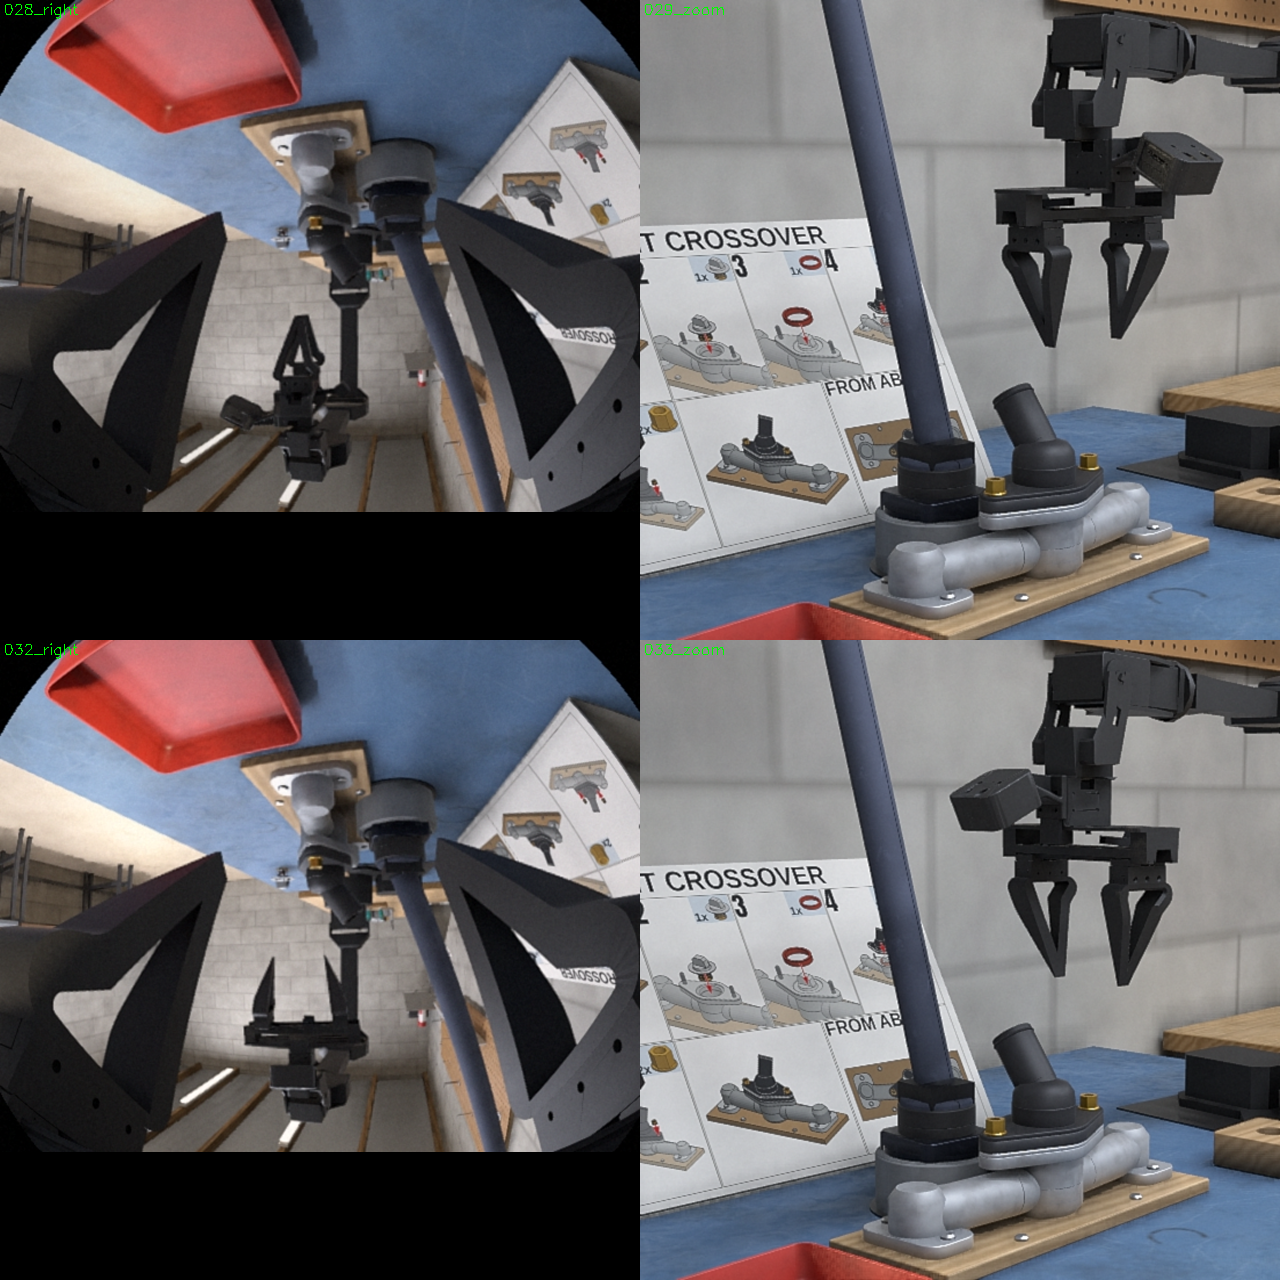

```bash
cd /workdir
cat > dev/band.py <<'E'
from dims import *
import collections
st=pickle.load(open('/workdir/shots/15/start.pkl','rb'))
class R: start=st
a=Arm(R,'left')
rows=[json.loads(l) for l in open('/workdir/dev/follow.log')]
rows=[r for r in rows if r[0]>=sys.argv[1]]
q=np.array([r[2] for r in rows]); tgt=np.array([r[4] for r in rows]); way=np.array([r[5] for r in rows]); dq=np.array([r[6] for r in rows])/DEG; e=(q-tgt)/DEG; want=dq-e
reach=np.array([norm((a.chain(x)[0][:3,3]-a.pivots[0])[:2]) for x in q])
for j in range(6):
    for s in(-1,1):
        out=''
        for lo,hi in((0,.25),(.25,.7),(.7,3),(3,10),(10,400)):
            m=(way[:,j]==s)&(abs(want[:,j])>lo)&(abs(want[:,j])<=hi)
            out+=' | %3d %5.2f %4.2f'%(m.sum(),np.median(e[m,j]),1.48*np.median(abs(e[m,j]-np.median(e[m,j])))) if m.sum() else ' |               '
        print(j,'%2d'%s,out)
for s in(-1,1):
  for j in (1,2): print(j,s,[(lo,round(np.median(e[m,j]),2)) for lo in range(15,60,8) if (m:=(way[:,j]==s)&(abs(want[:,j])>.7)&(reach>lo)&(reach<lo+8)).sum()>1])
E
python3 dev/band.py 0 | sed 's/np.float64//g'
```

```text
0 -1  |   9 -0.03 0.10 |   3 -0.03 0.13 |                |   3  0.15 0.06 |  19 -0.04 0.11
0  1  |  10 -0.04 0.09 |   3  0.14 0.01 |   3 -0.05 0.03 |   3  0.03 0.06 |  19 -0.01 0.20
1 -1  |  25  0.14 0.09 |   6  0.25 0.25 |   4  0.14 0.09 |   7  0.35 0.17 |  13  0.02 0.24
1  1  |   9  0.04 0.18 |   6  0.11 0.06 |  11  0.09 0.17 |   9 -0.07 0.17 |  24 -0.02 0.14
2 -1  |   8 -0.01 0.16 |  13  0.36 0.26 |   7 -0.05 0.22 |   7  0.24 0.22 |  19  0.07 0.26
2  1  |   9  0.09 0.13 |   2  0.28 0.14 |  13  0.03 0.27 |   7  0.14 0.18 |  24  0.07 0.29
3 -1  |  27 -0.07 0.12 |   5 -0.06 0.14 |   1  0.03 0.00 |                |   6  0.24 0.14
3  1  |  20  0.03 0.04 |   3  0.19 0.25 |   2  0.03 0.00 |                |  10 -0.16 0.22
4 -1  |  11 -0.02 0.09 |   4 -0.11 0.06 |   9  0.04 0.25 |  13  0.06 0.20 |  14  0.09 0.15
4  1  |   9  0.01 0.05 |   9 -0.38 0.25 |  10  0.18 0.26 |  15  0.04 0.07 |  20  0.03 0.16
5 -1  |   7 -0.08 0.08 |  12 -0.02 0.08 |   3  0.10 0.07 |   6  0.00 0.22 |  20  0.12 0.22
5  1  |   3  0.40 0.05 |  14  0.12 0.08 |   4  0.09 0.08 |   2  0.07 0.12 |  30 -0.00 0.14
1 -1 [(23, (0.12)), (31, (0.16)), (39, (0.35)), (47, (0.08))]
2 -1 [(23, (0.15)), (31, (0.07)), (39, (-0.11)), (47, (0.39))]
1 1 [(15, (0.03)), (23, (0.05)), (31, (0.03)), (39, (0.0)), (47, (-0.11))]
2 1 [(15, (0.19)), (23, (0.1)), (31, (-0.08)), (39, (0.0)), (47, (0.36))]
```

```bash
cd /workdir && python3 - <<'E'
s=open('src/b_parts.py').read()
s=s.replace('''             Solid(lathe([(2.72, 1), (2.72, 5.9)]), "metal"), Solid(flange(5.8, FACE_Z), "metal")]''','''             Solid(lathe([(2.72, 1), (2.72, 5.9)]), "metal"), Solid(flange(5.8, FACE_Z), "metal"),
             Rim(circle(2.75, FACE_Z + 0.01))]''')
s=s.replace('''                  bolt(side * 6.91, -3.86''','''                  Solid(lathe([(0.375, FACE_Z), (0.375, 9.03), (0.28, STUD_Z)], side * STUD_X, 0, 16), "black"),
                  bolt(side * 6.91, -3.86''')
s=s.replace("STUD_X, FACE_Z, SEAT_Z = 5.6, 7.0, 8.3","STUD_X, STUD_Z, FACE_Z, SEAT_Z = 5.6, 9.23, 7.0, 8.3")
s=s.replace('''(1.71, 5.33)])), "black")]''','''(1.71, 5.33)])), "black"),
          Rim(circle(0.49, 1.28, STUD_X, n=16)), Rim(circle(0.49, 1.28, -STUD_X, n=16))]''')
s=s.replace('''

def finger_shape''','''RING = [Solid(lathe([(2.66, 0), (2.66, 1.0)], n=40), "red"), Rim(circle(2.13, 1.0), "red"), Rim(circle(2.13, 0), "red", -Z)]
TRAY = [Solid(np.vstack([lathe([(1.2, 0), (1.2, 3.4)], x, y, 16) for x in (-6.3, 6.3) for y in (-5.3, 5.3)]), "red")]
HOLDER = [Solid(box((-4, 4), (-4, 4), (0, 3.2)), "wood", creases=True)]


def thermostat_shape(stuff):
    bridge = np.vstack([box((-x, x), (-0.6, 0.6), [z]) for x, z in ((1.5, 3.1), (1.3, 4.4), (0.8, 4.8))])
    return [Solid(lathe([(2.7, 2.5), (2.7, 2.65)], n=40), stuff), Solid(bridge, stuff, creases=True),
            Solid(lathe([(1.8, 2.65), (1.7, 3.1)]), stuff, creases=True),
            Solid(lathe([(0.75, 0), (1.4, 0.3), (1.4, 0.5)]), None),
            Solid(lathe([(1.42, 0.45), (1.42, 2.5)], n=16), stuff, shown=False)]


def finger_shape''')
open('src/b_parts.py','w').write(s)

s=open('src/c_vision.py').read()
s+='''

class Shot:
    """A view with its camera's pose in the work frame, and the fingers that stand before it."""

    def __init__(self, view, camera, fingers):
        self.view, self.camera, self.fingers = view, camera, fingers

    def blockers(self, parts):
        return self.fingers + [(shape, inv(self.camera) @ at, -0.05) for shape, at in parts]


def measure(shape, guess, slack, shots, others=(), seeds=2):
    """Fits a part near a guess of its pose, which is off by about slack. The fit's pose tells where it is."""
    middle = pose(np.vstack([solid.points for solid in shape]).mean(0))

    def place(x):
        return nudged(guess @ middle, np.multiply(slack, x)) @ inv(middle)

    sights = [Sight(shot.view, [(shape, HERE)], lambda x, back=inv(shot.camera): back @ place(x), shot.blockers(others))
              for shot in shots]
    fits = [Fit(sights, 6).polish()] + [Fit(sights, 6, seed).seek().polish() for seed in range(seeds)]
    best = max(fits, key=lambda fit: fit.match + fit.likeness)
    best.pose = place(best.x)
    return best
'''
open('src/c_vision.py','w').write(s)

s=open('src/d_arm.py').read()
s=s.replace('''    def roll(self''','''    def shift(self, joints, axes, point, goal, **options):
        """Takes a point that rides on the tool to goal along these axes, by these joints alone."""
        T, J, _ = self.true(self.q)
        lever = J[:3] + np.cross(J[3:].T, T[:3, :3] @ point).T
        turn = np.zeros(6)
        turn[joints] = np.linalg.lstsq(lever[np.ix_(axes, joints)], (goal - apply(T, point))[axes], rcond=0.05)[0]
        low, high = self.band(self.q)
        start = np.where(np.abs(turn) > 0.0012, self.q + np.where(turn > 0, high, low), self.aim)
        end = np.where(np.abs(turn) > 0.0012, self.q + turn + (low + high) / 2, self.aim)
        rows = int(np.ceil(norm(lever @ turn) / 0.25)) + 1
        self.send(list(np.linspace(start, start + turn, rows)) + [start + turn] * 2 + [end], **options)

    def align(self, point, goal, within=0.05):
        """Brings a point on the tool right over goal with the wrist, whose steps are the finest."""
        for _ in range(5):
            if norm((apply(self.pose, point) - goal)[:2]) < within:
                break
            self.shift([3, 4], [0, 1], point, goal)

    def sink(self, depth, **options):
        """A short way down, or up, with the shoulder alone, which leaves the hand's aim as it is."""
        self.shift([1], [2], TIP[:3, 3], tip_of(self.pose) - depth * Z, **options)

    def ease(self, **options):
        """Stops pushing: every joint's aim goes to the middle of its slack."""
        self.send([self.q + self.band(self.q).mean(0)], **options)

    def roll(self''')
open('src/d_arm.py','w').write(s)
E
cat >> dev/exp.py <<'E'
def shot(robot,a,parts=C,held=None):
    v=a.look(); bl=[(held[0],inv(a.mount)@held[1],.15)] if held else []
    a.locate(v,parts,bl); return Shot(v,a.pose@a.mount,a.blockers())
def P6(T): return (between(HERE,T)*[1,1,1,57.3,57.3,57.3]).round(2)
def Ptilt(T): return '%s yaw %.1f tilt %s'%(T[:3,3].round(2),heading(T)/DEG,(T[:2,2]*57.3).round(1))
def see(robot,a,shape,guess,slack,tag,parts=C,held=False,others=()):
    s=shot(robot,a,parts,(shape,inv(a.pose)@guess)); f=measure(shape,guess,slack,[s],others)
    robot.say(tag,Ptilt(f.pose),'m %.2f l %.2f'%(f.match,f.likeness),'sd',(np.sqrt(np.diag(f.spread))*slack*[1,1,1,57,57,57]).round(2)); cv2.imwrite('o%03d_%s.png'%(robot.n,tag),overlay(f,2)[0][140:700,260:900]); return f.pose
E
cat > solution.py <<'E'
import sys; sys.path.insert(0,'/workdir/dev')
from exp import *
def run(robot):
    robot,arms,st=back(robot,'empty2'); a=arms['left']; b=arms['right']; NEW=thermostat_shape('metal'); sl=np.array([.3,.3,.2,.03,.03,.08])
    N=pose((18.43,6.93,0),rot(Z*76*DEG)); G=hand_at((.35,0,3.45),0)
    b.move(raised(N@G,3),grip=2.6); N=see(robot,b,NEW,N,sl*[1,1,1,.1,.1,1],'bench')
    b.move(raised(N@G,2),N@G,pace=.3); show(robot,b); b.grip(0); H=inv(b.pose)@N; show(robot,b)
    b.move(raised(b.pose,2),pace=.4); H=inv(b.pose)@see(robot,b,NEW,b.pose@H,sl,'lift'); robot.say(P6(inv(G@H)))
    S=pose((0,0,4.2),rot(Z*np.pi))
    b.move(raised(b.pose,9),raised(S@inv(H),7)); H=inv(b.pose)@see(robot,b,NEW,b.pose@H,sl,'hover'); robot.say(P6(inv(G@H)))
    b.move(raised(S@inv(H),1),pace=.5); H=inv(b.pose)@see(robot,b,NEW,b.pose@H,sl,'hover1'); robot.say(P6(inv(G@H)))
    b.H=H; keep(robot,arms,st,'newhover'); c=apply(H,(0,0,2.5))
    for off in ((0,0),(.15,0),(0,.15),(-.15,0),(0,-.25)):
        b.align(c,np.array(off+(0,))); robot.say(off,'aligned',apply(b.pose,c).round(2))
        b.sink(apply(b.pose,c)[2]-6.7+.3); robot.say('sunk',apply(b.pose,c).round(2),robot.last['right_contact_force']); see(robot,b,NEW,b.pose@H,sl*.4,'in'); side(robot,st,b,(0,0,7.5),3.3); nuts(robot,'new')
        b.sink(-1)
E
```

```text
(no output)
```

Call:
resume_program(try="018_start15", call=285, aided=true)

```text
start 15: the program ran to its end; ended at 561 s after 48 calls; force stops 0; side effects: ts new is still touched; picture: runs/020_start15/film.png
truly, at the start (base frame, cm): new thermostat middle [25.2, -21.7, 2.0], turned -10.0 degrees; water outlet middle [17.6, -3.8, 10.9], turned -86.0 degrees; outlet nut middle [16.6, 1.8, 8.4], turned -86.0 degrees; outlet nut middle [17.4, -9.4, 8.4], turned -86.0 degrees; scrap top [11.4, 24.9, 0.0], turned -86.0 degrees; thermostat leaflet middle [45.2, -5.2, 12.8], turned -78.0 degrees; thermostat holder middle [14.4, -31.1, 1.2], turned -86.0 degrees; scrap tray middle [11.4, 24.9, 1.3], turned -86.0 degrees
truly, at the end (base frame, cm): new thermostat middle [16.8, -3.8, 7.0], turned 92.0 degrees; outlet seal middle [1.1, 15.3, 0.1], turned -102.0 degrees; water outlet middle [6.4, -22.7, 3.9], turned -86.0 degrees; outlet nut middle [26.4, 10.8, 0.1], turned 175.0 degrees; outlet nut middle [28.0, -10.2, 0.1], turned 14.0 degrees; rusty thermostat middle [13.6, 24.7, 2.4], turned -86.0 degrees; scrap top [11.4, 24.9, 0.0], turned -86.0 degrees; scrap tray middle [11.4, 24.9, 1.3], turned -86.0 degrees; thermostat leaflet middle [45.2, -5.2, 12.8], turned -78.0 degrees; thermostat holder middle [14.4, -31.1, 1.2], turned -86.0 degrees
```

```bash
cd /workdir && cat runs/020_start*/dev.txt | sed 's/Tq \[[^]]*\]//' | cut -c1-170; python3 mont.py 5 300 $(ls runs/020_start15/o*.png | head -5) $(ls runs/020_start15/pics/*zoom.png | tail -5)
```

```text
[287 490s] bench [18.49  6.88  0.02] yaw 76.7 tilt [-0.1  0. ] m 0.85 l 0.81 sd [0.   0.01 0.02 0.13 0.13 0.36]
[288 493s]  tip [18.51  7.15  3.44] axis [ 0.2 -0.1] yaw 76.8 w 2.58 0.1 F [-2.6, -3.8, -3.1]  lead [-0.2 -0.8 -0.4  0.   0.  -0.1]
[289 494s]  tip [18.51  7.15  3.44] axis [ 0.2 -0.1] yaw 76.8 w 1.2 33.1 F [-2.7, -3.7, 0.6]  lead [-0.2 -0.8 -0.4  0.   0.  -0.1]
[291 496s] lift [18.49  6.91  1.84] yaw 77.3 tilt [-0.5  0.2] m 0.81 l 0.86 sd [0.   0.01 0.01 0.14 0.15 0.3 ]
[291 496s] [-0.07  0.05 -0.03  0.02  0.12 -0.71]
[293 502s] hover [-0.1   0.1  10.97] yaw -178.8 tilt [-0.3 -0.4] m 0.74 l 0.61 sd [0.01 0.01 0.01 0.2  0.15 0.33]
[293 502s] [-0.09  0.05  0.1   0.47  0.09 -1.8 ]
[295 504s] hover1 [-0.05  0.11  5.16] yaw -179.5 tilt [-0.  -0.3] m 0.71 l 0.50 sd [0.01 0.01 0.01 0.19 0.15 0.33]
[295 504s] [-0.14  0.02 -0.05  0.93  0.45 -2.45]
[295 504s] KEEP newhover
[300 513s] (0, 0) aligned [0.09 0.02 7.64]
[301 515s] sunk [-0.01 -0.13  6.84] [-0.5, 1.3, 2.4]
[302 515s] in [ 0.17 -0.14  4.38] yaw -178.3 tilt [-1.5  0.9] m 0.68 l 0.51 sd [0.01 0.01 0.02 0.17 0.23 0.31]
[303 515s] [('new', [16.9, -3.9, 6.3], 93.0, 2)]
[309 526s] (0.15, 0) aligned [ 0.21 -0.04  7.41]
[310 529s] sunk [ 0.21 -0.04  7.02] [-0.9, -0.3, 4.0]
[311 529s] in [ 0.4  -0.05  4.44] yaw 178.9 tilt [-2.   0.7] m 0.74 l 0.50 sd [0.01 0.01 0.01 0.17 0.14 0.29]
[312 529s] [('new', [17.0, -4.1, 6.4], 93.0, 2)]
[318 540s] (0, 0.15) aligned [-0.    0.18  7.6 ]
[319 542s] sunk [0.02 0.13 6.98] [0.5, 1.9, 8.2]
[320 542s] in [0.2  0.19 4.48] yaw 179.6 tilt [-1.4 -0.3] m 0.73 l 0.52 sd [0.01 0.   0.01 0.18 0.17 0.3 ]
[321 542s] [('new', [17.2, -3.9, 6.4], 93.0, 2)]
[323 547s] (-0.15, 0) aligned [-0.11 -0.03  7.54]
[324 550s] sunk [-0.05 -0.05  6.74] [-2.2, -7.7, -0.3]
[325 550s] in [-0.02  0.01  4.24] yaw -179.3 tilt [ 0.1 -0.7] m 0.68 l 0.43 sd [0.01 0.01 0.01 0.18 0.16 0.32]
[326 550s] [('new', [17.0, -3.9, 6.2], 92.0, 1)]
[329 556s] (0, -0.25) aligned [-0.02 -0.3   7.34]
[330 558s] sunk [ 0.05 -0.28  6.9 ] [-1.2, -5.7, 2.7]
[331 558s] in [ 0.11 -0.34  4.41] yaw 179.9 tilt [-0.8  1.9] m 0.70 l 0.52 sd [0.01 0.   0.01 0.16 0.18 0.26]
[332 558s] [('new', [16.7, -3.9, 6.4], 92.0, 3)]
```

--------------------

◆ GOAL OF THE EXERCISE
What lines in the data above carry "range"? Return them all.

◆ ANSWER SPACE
for j in range(6):
  for j in (1,2): print(j,s,[(lo,round(np.median(e[m,j]),2)) for lo in range(15,60,8) if (m:=(way[:,j]==s)&(abs(want[:,j])>.7)&(reach>lo)&(reach<lo+8)).sum()>1])
    fits = [Fit(sights, 6).polish()] + [Fit(sights, 6, seed).seek().polish() for seed in range(seeds)]
        for _ in range(5):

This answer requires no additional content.